Дорога огибала лужайку, поросшую травой и обрамленную статуями из известняка — их не пощадили время и вандалы, лишив рук и носов, — и вела к тому месту, где дамба смыкалась с краем острова. За увитыми лозой воротами тянулся неопрятный берег, покрытый сорными травами: морским золотарником и пляжным дурнишником с огромными обвисшими листьями, гравием и обломками старого асфальта. Травы вздрагивали под пронизывающим холодным ветром, который дул со стороны затопленного болота. Низкое небо заполнили слоистые, как бекон, серые тучи; четко вырисовывалась лишь большая цапля, не белая, обычная серая, она медленно вышагивала, направляясь к пляжной дороге, а ее желтый клюв был цветом похож на оставленную неподалеку «субару». То тут, то там тускло сверкала вода, переплескиваясь через дамбу. У Александры к горлу подступил комок:
— Как это могло случиться, ведь не прошло и часа?!

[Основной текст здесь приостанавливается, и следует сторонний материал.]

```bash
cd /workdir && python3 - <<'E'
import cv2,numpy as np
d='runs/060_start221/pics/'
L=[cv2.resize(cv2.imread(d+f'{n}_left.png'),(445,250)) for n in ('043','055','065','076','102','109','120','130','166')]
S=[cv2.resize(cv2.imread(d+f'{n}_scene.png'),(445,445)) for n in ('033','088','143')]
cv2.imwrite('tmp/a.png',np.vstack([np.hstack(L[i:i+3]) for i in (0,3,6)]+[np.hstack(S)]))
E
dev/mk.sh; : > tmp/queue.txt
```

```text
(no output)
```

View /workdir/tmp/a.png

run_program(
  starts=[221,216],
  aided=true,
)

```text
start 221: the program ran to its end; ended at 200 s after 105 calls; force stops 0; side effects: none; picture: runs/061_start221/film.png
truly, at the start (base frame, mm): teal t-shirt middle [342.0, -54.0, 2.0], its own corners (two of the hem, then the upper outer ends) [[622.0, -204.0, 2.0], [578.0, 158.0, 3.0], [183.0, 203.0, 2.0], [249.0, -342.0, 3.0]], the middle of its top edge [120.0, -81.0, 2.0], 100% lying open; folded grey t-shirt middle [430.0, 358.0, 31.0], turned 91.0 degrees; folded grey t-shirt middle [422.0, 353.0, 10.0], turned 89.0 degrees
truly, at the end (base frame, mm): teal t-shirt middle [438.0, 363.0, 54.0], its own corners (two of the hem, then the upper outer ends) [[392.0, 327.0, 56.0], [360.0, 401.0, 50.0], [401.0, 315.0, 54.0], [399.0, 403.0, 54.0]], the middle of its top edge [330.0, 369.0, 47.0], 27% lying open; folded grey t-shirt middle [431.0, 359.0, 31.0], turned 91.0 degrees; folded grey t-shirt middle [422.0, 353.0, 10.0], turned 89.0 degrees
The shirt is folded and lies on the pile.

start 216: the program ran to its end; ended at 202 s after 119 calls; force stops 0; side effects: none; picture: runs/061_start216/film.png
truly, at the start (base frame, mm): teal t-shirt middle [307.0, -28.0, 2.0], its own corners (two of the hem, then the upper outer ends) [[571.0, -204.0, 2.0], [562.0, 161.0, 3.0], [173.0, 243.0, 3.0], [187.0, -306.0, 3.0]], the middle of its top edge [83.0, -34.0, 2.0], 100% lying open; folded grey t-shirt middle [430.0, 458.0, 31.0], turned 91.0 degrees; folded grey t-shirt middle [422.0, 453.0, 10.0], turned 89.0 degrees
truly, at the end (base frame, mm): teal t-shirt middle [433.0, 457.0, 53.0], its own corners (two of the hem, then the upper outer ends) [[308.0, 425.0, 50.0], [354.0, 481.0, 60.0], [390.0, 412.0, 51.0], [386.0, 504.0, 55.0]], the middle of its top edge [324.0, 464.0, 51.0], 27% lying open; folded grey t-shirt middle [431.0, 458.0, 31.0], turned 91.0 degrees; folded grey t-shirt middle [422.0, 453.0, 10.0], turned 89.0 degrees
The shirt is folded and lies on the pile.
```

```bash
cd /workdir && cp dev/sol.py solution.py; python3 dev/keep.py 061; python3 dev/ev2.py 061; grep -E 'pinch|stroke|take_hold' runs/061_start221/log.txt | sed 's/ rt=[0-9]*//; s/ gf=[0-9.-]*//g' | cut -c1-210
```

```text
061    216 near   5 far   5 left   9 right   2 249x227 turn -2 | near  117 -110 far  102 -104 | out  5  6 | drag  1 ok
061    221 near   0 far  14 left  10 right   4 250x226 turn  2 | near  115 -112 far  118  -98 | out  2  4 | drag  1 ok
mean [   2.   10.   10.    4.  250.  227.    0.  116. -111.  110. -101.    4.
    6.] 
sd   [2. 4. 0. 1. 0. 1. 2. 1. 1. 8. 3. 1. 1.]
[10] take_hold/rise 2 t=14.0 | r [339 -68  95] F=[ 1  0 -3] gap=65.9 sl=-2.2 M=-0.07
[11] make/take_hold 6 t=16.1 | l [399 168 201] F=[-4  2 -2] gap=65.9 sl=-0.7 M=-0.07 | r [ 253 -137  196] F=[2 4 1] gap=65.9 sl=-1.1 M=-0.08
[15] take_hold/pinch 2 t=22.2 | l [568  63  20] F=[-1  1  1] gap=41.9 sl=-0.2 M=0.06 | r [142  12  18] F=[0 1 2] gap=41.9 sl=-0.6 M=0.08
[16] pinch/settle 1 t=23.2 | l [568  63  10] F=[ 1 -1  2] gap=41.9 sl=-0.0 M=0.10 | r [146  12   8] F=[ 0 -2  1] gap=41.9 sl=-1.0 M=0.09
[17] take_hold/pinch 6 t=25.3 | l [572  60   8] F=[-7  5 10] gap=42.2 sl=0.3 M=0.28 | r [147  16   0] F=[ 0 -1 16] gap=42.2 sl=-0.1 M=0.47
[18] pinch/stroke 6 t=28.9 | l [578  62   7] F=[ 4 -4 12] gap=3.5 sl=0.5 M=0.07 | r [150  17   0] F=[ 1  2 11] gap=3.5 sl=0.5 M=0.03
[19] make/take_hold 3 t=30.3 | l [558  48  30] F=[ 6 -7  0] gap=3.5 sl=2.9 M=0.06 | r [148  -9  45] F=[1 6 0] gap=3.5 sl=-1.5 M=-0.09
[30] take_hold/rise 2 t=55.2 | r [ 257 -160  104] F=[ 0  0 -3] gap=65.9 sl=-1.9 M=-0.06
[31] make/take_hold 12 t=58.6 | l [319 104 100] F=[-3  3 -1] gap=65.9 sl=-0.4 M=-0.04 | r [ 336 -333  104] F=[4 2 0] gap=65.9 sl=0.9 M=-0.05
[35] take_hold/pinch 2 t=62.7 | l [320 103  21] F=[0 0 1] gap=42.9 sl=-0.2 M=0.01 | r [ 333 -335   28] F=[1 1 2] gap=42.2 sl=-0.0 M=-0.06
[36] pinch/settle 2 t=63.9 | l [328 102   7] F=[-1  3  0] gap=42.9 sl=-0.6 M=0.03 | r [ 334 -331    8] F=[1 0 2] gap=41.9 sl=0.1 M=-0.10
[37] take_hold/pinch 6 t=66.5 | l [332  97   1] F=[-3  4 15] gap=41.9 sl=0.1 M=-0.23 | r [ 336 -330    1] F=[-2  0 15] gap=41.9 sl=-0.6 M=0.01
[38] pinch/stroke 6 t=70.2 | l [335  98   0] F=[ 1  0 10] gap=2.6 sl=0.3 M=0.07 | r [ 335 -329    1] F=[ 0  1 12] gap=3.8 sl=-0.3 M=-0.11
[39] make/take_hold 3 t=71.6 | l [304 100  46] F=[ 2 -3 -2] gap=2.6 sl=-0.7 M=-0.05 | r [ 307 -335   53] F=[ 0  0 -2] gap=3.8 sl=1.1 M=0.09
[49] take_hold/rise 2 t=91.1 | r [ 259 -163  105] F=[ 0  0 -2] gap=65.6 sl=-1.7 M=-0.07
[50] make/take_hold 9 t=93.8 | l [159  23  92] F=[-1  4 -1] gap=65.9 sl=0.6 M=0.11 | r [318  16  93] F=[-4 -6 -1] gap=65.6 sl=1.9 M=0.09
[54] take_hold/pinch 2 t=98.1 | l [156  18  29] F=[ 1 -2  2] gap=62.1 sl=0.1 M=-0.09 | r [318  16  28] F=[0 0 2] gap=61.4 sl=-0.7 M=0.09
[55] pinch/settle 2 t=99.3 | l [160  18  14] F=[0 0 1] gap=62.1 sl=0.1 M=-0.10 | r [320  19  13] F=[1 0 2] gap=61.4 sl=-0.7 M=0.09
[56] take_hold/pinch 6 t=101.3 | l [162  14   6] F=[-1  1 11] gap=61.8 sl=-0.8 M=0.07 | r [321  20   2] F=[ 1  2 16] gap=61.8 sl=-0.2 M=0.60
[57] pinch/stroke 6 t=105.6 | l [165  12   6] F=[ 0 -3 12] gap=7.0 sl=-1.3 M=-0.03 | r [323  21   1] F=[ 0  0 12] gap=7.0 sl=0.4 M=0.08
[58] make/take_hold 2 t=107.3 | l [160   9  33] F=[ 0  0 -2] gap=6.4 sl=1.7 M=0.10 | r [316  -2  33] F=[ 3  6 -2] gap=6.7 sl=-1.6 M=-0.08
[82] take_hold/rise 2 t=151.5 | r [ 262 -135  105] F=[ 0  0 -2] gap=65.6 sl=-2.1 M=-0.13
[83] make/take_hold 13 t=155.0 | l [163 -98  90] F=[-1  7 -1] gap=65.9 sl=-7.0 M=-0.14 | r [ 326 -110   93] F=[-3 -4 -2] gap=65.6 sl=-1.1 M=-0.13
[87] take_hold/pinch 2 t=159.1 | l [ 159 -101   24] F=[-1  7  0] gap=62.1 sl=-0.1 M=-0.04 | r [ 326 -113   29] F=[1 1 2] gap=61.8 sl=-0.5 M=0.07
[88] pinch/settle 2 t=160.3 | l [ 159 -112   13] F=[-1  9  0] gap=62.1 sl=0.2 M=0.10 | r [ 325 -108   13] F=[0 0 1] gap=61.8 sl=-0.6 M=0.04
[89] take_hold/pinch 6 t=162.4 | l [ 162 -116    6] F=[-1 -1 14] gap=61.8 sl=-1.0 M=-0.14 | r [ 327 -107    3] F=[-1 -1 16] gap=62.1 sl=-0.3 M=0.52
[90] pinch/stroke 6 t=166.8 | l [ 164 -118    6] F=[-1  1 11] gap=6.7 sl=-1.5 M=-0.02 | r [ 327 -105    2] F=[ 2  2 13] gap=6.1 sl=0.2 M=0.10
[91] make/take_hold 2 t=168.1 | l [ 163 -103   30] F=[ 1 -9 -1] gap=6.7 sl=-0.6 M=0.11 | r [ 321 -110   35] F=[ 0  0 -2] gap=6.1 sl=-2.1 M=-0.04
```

— Когда тебе хорошо… — пробормотал он.
— Хорошо, но не такой же ценой. Я не смогу вернуться!
— Послушайте, — сказал на ухо Ван Хорн и осторожно взял ее под руку так, что она сразу почувствовала сквозь ткань его прикосновение. — Пойдемте обратно и позвоните вашим малышам, а Фидель сварганит нам легкий ужин. Он готовит потрясающий соус «чили».
— Дело не в детях, а в собаке, — воскликнула она. — Коул с ума сойдет. Какая здесь глубина?
— Не знаю, полметра, а может, метр, поближе к середине. Я пытался проехать здесь по воде, но застрял и распрощался с прекрасной старой немецкой машиной. Если в тормоза и коробку передач попадет соленая вода, машина уже никогда не будет ездить, как прежде. Это все равно, что пользоваться мебелью вишневого дерева, в которую постреляли из ружья.
— Пойду вброд, — сказала Александра и стряхнула со своей руки его пальцы, но прежде, словно угадав ее мысли, он быстро и сильно ущипнул ее.
— Замочите брюки. В это время года вода страшно холодная.